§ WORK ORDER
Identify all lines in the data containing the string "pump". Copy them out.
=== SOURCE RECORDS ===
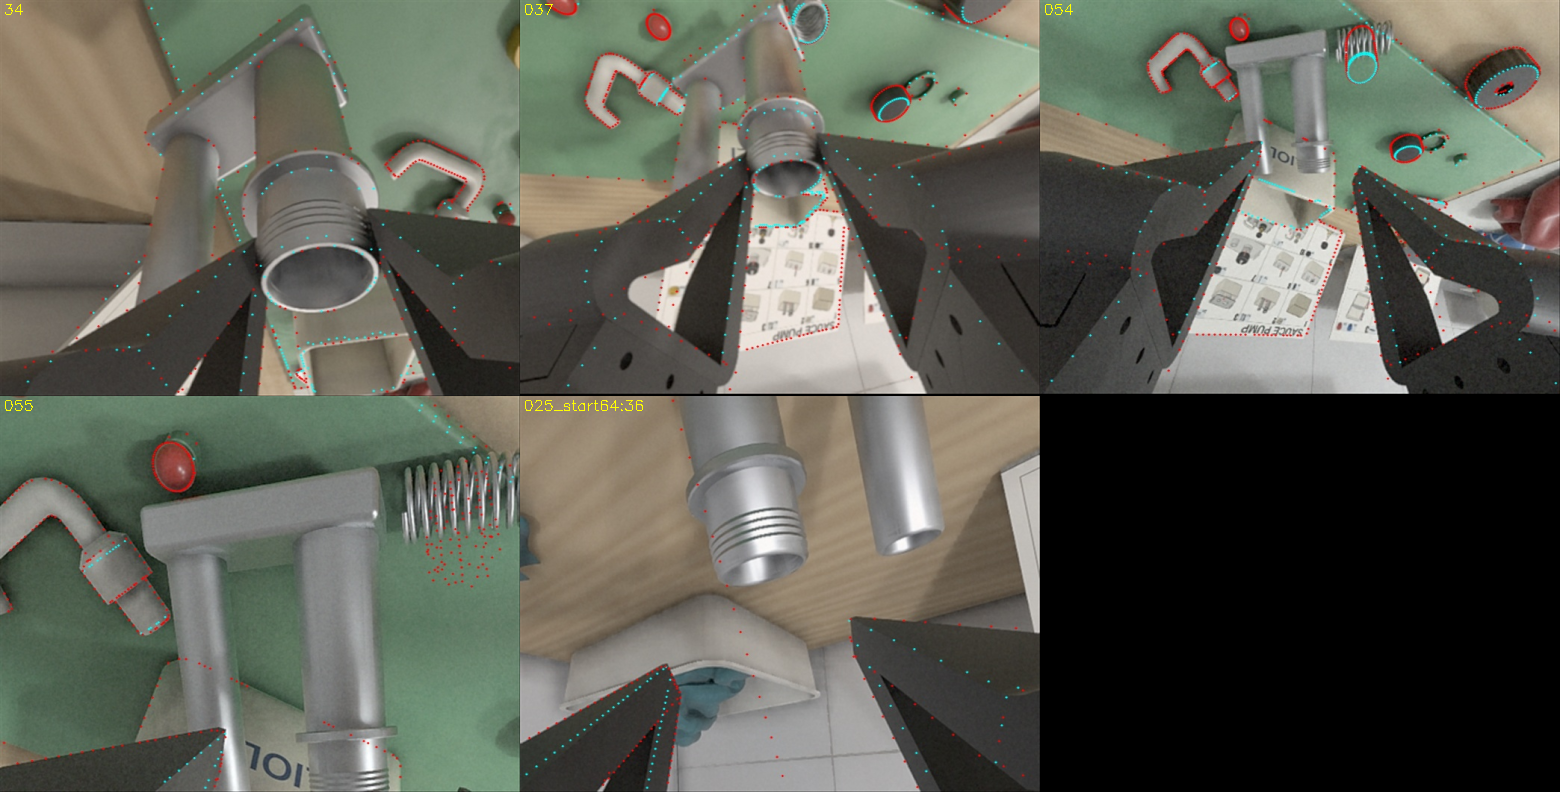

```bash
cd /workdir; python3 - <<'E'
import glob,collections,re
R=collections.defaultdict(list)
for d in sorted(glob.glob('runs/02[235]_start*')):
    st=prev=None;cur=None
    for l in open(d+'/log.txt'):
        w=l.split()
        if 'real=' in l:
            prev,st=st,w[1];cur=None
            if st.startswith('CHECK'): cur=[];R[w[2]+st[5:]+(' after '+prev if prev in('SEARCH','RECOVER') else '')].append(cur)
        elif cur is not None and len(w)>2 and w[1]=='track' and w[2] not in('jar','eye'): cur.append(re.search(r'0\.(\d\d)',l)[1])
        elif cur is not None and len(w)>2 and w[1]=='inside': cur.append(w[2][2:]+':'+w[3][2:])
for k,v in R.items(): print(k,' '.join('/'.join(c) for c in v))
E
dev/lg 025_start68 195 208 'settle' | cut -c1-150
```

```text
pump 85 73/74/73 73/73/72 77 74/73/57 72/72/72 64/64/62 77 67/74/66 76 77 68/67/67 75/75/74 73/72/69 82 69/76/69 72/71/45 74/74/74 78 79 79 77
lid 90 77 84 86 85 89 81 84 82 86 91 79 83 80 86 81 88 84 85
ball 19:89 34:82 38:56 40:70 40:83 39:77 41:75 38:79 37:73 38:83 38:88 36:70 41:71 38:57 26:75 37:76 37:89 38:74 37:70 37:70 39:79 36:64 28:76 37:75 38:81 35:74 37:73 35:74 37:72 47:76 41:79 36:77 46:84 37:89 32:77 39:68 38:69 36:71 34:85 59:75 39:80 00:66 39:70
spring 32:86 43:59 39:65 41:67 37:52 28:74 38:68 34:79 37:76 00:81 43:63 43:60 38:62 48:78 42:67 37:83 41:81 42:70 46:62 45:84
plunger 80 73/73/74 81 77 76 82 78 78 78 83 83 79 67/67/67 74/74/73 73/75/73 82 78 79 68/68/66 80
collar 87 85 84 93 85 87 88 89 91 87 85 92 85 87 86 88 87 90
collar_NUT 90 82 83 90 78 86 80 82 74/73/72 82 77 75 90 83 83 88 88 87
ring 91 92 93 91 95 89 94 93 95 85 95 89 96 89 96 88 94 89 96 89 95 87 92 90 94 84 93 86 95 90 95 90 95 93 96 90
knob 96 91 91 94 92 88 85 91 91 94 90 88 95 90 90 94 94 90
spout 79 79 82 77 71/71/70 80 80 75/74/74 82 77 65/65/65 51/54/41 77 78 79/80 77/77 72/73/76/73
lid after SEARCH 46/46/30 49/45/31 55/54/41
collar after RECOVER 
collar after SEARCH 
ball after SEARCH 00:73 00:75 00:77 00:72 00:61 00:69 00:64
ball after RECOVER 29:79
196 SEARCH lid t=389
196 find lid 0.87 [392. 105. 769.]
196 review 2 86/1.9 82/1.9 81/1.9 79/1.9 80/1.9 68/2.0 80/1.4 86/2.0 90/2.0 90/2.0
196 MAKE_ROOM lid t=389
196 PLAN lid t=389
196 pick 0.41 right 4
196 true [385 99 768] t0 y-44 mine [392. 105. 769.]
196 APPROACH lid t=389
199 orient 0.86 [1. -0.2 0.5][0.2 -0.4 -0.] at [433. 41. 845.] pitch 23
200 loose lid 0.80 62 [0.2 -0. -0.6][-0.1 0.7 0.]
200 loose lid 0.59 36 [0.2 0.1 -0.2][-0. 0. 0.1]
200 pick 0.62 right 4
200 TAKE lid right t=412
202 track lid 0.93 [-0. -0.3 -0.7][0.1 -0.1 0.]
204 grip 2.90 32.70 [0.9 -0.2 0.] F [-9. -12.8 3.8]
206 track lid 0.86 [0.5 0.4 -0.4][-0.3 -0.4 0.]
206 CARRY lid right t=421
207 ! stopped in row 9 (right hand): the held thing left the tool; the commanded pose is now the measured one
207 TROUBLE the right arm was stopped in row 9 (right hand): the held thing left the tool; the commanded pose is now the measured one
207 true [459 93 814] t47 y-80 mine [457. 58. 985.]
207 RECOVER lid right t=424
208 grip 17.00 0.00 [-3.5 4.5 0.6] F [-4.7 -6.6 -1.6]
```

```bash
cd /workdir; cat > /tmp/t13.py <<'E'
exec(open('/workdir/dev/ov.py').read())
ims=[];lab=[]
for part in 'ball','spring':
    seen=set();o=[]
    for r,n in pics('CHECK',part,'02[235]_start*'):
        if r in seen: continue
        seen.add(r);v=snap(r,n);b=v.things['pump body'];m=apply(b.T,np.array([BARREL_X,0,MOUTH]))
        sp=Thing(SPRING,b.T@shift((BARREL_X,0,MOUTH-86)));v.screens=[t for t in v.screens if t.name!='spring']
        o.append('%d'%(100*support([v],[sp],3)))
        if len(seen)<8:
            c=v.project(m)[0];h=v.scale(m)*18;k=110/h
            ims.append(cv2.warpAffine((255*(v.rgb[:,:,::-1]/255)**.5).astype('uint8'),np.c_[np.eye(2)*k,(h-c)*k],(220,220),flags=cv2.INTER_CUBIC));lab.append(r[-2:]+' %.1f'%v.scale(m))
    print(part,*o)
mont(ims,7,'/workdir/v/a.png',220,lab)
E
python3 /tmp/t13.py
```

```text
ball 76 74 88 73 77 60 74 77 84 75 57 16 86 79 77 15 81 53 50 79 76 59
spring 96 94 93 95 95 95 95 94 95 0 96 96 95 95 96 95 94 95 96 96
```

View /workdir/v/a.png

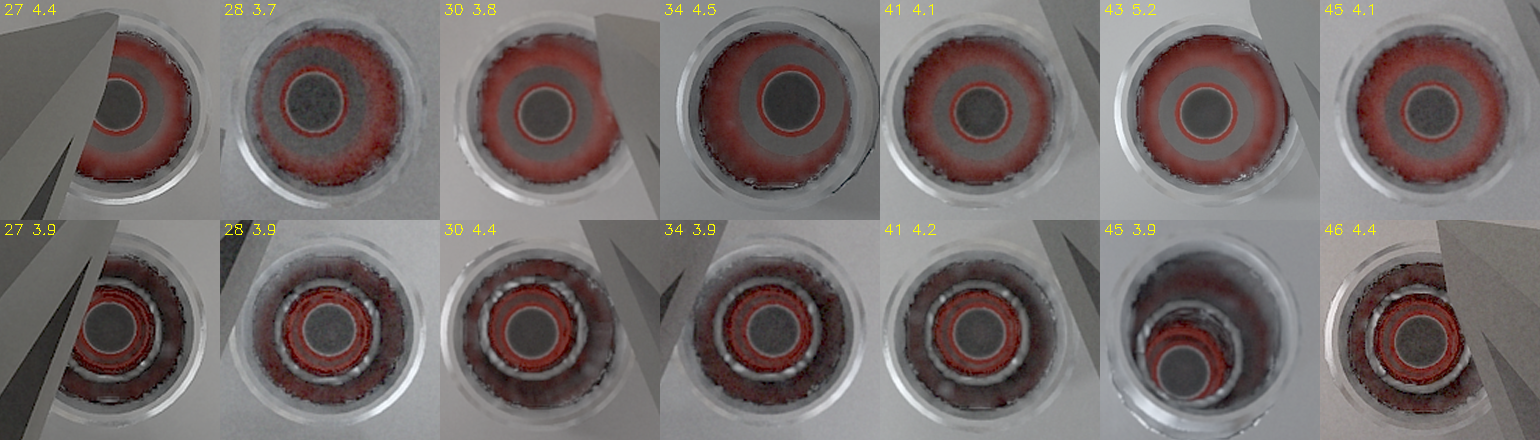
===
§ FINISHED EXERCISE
pump 85 73/74/73 73/73/72 77 74/73/57 72/72/72 64/64/62 77 67/74/66 76 77 68/67/67 75/75/74 73/72/69 82 69/76/69 72/71/45 74/74/74 78 79 79 77
        seen.add(r);v=snap(r,n);b=v.things['pump body'];m=apply(b.T,np.array([BARREL_X,0,MOUTH]))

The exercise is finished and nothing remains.